Acknowledging the salutes of the dozen or so admirals, captains and commodores standing to attention over a huge parchment map of the Pandorax System, Kranswar took his place alongside them at the table.
‘Gentlemen, though the losses inflicted upon the fleet during our flight from the Adamantium Fields were grave, I believe that those losses ultimately proved worthwhile as it has finally provided me with the key to unlock their defences.’ None of the officers said anything but several exchanged bemused looks. ‘By using our assault squadrons to cover our defence, we exposed the Chaos forces’ soft underbelly. Our fighter-interceptors were able to get in close and strike with impunity, too fast for both their defence batteries and the enemy’s interceptors.’
A younger, heavy-set man with a thick red beard cleared his throat to get the Lord Admiral’s attention.
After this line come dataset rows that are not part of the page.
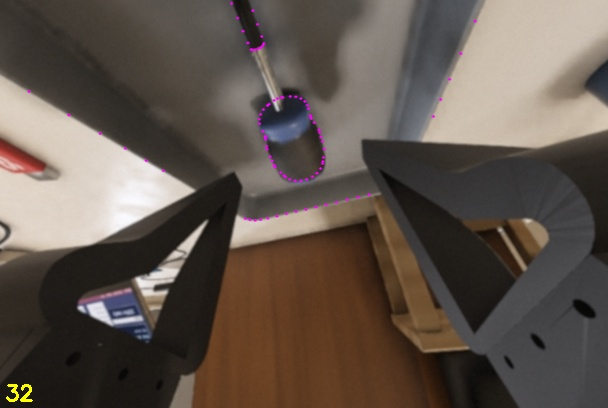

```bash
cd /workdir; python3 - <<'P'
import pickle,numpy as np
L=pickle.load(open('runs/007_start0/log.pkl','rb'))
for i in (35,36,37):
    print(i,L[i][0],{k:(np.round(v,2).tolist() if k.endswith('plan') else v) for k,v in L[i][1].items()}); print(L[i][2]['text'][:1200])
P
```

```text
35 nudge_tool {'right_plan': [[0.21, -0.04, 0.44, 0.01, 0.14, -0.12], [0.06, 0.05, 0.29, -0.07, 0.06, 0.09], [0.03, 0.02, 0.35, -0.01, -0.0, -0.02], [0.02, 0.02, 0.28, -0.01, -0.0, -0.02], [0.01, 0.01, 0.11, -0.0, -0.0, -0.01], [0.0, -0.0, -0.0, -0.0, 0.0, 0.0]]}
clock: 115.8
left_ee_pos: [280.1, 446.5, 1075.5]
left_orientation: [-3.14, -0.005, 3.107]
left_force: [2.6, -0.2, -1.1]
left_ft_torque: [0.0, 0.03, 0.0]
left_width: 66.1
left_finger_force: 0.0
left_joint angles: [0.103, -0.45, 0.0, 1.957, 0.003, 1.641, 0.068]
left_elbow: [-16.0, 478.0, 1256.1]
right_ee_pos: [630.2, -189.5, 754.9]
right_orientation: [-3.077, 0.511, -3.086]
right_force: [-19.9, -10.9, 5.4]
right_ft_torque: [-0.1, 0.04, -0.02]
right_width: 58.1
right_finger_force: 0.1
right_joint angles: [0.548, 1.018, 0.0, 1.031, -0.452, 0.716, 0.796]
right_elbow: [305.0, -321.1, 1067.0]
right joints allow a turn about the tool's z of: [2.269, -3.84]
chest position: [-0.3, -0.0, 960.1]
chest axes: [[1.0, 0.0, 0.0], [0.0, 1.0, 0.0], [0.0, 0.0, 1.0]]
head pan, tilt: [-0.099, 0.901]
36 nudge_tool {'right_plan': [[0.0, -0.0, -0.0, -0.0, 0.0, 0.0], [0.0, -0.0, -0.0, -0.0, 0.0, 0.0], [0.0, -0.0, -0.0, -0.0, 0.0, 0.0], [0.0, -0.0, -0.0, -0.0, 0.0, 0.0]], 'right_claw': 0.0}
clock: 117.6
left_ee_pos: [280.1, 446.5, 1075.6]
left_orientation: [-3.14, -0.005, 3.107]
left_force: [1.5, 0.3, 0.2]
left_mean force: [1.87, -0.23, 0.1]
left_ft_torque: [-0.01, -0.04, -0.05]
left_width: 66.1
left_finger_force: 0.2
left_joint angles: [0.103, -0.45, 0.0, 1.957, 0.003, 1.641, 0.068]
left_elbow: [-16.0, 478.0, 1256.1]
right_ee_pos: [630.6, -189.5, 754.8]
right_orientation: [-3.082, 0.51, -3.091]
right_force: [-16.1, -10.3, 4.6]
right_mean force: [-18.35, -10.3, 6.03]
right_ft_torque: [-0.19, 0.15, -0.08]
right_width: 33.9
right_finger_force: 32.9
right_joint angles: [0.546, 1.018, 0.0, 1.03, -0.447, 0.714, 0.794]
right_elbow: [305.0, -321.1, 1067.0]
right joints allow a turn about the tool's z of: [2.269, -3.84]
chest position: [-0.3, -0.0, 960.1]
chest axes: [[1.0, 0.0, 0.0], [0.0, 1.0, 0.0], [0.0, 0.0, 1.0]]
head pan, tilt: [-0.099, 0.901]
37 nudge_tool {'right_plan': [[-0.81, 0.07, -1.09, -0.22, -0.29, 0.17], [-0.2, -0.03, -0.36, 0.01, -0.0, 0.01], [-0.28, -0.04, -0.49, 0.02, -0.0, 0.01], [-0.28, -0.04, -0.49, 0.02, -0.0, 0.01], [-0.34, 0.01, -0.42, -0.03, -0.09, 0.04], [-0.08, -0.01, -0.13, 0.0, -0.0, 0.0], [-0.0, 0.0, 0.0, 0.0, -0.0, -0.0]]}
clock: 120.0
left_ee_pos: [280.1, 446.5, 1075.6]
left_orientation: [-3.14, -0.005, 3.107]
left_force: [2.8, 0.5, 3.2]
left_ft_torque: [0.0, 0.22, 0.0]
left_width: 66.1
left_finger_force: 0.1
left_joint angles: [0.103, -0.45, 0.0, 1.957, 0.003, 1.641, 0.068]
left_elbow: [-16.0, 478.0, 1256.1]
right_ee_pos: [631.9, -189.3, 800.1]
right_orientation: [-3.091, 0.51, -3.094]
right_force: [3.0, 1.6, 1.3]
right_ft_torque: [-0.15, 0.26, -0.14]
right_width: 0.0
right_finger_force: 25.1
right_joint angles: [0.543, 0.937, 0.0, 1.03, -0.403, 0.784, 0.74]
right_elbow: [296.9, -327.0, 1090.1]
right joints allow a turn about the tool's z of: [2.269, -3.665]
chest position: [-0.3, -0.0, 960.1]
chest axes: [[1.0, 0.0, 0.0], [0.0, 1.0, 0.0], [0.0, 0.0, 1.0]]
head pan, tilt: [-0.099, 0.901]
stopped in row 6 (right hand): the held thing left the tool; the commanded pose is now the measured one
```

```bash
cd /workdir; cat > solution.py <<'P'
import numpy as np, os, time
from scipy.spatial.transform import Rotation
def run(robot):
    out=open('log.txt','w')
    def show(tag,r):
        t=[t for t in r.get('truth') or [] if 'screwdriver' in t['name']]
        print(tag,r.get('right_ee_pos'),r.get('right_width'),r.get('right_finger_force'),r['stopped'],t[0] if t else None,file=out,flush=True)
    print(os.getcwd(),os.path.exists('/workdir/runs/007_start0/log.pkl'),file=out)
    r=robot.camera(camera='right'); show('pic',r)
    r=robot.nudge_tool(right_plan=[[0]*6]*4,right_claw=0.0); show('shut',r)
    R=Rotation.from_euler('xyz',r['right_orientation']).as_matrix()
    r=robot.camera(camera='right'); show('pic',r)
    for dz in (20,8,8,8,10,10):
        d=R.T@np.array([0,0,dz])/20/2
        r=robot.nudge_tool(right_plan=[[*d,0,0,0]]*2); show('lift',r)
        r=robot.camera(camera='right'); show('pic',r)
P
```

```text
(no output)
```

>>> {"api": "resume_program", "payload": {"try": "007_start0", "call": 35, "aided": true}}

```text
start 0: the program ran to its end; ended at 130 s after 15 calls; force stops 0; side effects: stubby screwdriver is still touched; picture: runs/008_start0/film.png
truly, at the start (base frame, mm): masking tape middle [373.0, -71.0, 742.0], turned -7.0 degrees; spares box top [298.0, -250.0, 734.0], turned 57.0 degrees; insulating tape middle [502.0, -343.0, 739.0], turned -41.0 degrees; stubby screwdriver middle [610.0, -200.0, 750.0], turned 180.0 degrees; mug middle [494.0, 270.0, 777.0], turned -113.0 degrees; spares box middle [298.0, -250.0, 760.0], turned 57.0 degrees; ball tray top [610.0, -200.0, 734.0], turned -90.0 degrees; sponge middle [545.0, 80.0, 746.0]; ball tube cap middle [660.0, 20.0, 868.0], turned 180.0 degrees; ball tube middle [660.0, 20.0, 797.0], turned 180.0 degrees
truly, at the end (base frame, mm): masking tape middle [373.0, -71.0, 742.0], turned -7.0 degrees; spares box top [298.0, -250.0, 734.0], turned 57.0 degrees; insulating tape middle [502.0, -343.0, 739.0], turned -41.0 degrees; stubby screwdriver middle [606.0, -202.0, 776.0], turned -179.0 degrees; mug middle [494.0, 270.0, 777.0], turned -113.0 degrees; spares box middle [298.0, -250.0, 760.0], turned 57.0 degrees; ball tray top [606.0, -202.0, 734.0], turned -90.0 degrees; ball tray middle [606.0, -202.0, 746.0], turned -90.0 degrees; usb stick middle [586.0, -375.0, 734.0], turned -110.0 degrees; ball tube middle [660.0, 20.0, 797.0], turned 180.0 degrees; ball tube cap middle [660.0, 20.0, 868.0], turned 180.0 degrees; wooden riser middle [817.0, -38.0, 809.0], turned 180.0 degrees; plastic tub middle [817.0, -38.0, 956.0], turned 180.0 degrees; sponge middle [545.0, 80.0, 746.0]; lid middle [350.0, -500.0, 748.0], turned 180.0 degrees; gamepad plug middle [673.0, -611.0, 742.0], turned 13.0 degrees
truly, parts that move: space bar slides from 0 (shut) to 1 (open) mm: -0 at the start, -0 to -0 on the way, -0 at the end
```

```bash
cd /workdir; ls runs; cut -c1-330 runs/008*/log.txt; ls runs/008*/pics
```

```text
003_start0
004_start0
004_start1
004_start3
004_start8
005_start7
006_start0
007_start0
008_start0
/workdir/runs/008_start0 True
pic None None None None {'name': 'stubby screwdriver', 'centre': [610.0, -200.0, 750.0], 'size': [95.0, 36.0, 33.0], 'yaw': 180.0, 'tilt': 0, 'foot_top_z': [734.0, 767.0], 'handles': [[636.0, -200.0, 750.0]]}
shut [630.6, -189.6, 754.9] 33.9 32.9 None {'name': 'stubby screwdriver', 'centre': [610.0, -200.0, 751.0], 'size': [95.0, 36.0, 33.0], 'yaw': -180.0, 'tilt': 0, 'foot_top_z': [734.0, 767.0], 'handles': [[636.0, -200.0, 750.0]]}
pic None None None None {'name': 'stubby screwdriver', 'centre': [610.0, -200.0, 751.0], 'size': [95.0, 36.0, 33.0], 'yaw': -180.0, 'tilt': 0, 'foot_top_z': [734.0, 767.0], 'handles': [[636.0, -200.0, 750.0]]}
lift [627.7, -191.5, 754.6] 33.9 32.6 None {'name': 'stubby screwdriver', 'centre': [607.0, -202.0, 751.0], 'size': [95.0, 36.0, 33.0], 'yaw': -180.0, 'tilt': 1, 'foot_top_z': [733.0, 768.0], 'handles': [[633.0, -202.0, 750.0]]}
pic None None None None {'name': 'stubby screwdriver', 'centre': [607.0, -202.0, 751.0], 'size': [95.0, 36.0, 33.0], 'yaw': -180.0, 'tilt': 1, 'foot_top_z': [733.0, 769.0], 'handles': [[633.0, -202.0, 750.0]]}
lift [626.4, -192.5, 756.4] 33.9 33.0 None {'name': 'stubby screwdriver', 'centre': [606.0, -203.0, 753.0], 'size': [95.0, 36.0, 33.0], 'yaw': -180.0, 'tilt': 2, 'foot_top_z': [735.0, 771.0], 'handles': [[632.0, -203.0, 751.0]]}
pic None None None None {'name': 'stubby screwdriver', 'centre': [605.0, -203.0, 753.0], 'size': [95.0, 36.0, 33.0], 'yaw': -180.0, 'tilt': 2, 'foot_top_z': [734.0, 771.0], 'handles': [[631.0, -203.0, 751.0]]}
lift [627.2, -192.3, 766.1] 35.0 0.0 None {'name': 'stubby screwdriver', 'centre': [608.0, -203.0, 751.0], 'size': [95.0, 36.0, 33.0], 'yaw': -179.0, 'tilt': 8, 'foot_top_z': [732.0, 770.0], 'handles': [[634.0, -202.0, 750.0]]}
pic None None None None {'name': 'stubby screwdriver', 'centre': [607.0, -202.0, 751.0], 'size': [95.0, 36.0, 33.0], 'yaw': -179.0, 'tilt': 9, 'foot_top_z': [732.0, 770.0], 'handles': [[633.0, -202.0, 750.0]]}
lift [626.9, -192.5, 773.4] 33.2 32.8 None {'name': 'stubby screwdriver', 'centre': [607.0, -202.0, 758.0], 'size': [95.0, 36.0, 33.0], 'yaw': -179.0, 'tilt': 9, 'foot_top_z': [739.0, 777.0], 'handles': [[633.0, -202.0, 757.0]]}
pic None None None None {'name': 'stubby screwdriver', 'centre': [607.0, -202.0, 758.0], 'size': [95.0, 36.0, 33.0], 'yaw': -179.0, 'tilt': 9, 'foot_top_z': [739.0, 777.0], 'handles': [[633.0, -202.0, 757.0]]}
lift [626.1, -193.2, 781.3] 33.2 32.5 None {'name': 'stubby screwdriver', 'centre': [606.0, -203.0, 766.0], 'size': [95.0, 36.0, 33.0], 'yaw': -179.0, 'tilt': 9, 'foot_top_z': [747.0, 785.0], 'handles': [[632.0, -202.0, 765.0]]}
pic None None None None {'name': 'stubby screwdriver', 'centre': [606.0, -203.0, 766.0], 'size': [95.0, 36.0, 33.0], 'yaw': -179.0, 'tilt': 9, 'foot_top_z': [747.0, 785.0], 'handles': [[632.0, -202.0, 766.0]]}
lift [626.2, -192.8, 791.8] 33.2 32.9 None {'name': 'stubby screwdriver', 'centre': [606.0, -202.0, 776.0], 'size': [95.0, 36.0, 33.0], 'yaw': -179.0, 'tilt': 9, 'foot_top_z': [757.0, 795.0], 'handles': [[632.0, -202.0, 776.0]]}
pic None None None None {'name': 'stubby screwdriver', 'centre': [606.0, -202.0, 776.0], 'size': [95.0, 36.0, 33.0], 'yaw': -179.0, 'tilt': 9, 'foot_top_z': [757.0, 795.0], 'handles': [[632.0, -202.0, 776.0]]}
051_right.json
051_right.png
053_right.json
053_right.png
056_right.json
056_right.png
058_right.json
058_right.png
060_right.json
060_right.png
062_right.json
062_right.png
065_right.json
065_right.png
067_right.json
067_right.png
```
‘Yes, Admiral Blaise?’ Kranswar said, annoyed at not being able to continue with his grand plan. Blaise wore the same pristine white naval uniform as the Lord Admiral, minus the blue tabard that denoted the higher rank. He had the bridge of the Stalwart and as such was the second-in-command of the fleet.
‘That’s not strictly accurate, sir,’ Blaise said, his voice heavily accented. ‘The enemy interceptors are all stationed on craft that held back and didn’t pursue us to Gaea.’
Kranswar ploughed on regardless. ‘Irrelevant, admiral. Intelligence suggests that our fast attack craft outnumber theirs at least twofold. Should we encounter any aerial resistance, we can split our number in two, half carrying out strafing runs, half providing cover.’